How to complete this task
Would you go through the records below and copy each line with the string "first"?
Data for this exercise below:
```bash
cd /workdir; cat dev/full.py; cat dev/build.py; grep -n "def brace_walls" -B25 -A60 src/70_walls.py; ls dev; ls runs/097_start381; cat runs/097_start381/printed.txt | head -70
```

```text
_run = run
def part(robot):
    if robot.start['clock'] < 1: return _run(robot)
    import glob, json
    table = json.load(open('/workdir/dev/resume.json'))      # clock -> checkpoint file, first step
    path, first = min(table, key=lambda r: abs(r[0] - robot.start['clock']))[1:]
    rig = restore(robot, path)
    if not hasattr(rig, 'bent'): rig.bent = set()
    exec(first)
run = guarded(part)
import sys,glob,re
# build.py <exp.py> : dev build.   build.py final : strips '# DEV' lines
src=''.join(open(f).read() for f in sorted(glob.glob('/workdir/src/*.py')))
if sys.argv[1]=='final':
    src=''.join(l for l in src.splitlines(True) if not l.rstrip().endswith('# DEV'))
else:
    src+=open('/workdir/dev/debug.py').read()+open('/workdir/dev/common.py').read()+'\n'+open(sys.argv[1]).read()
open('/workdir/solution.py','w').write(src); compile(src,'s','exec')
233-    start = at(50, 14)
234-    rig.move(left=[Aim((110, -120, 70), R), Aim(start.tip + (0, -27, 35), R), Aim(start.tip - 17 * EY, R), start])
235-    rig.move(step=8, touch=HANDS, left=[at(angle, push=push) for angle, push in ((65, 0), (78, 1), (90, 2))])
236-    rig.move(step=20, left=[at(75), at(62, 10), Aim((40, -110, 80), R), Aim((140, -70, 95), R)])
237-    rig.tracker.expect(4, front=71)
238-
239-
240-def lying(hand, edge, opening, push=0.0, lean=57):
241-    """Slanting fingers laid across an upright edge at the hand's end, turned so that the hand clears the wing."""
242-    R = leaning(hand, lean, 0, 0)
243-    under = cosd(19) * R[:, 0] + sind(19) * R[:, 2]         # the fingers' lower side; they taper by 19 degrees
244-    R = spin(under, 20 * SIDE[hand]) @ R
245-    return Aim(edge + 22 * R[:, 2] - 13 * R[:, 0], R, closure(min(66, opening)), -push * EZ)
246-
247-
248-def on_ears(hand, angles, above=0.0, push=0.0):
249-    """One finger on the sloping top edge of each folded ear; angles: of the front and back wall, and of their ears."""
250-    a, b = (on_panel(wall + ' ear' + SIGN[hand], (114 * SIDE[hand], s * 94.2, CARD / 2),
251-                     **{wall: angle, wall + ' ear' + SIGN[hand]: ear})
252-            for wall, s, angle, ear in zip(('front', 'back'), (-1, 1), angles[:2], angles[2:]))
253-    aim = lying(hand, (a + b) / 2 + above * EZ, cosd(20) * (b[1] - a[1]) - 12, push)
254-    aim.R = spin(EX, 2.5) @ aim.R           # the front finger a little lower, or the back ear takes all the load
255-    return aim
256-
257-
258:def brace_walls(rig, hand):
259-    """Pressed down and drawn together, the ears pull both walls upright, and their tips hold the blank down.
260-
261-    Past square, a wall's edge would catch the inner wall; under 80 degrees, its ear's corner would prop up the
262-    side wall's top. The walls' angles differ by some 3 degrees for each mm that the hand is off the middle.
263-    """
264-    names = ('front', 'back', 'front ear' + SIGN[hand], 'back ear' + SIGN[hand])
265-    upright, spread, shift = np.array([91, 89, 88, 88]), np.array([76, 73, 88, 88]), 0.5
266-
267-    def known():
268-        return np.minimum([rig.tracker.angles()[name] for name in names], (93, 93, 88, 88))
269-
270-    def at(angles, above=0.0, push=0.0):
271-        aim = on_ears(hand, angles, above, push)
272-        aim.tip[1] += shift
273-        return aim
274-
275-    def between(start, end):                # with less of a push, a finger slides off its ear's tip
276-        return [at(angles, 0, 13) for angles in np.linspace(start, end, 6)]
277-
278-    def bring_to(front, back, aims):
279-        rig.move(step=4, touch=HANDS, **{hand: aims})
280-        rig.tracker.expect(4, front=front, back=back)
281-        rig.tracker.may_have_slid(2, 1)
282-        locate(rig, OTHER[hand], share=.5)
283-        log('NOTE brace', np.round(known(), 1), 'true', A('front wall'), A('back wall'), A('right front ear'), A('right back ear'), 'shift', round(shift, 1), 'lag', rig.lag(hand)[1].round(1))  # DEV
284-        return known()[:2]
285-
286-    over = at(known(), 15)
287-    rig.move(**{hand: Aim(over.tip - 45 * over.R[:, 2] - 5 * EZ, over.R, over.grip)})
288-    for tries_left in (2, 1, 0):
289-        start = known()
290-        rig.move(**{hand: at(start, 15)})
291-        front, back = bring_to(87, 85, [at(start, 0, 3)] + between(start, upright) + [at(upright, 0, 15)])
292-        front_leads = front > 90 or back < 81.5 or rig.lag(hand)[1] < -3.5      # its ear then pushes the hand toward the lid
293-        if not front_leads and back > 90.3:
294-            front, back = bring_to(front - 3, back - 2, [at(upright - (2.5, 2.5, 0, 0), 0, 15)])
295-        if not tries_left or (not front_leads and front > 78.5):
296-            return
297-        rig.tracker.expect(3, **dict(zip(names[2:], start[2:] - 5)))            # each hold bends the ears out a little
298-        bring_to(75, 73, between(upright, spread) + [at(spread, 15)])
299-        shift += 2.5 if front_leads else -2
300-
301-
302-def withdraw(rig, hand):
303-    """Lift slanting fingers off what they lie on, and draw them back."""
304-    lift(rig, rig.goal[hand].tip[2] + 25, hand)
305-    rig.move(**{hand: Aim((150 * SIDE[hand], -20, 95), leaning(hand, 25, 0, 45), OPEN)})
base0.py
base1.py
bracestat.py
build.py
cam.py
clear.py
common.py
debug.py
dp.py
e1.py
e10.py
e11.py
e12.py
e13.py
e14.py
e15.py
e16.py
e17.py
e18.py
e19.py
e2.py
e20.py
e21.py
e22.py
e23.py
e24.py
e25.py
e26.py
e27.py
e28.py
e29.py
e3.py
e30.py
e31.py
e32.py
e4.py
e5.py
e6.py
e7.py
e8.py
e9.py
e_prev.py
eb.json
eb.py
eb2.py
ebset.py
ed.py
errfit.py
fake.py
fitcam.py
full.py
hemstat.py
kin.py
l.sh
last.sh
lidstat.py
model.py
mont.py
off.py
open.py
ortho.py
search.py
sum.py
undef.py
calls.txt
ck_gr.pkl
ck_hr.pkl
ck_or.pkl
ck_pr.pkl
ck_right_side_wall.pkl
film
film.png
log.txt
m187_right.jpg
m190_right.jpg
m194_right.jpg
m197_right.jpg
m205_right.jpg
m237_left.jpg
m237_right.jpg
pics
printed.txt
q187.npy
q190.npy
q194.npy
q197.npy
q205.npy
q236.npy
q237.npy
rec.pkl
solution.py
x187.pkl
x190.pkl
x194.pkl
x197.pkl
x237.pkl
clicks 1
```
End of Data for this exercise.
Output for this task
    table = json.load(open('/workdir/dev/resume.json'))      # clock -> checkpoint file, first step
    path, first = min(table, key=lambda r: abs(r[0] - robot.start['clock']))[1:]
    exec(first)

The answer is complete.